Education Leaders Assemble to Strategize on Increasing Arts Education Participation in All New Jersey Schools

Nearly 200 New Jersey Arts education leaders and education officials gathered at “Arts Ed Summit 2017” to chart the future direction for arts education in the state. The day-long event was held at the Foundation for Education Administration Center in Monroe Township on September 28.
Set against a backdrop of inspiring student artwork and performances, the Summit provided an energizing forum for discussions about strategies to increase student participation in Arts Education in all schools in New Jersey. Participants were particularly encouraged by recent findings from the 2017 Rutgers-Eagleton Public Opinion Survey released on September 14 that revealed nearly all New Jerseyans (90%) believe that arts education is important for all students. Equally promising were results from the 2017 New Jersey Arts Education Census Report released on September 20 that found that New Jersey is now reaching the point of “universal access” to arts education for all students.

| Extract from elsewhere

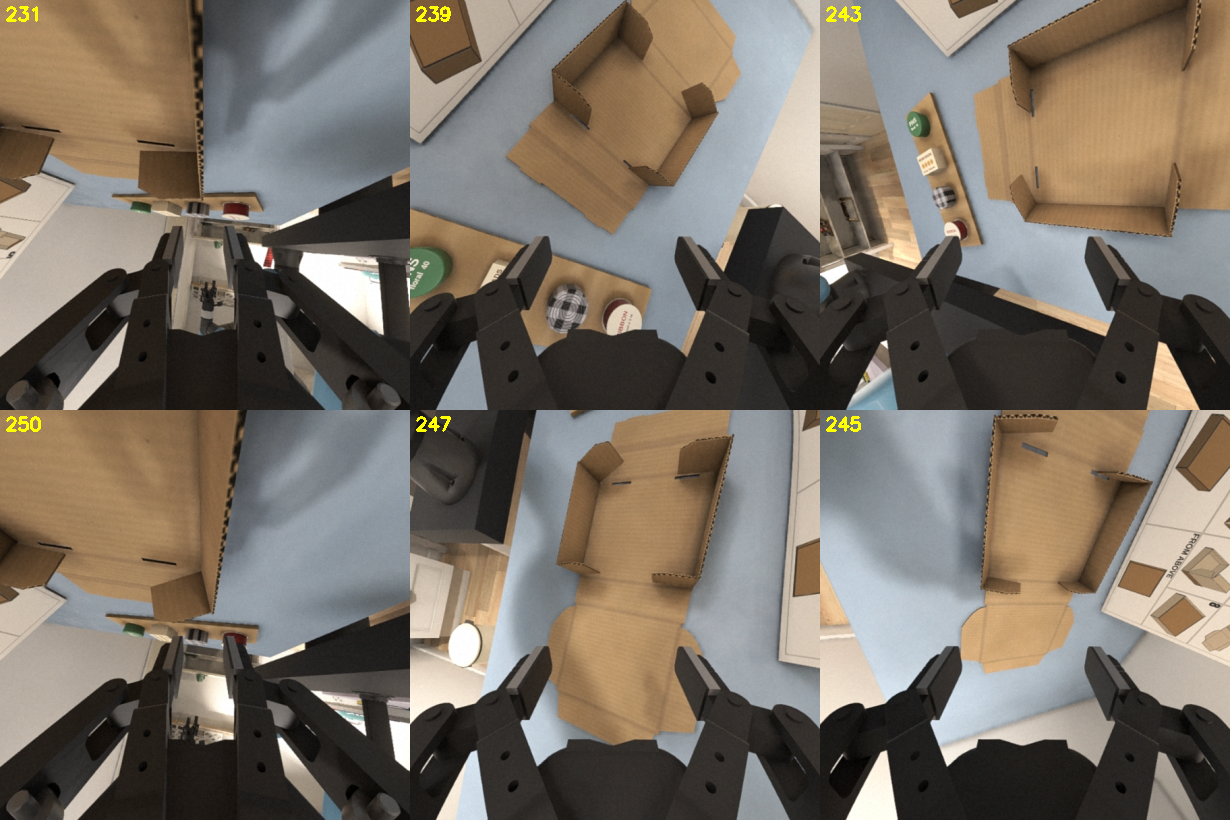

Opening remarks were provided by Dr. Dale Schmid, Visual & Performing Arts coordinator for New Jersey’s State Department of Education, Nick Paleologos, executive director, New Jersey State Council on the Arts, and Robert Morrison, co-director, Arts Ed NJ.
“Along with knowledge comes responsibility and so now it’s our responsibility to take the next step forward and that’s what today is about,” said Dr. Schmid. “To help ensure equity access to everybody, and to close that gap.”
“The future of arts education in our state begins here. Active participation in arts education for every student is our goal. This is our time and it’s time for Arts Ed Now for every child in every school,” said Mr. Morrison. “Our journey began 30 years ago when Governor Tom Kean signed a bill creating the Literacy and Arts Task Force with the goal of providing arts education for all children in New Jersey. The headline findings from this report was this: that arts education in New Jersey deserves barely a passing grade. Well, I’m pleased to say that that’s no longer the case. We moved from ‘barely a passing grade’ to being a national leader in arts education.”
The first panel discussion, moderated by Chris Daggett, president and CEO of the Geraldine R. Dodge Foundation was on “Arts Education in 2017 and Beyond,” and featured Rose Acerra, New Jersey PTA; Marie Blistan, New Jersey Education Association; Dr. Richard Bozza, New Jersey Association of School Administrators; Dr. Larry Feinsod, New Jersey School Boards Association and Patricia Wright, New Jersey Principals and Supervisors Association.
Remarking on the recent New Jersey Arts Education Census Report, Dr. Feinsod cautioned: “As far as the Census results are concerned there are a lot of very positive findings but it is distressing that in the lower socioeconomic districts, there is less spent per pupil on arts education. That disturbs me. We all know that poverty is not a friend of education so I think it’s incumbent on all of us to do something.”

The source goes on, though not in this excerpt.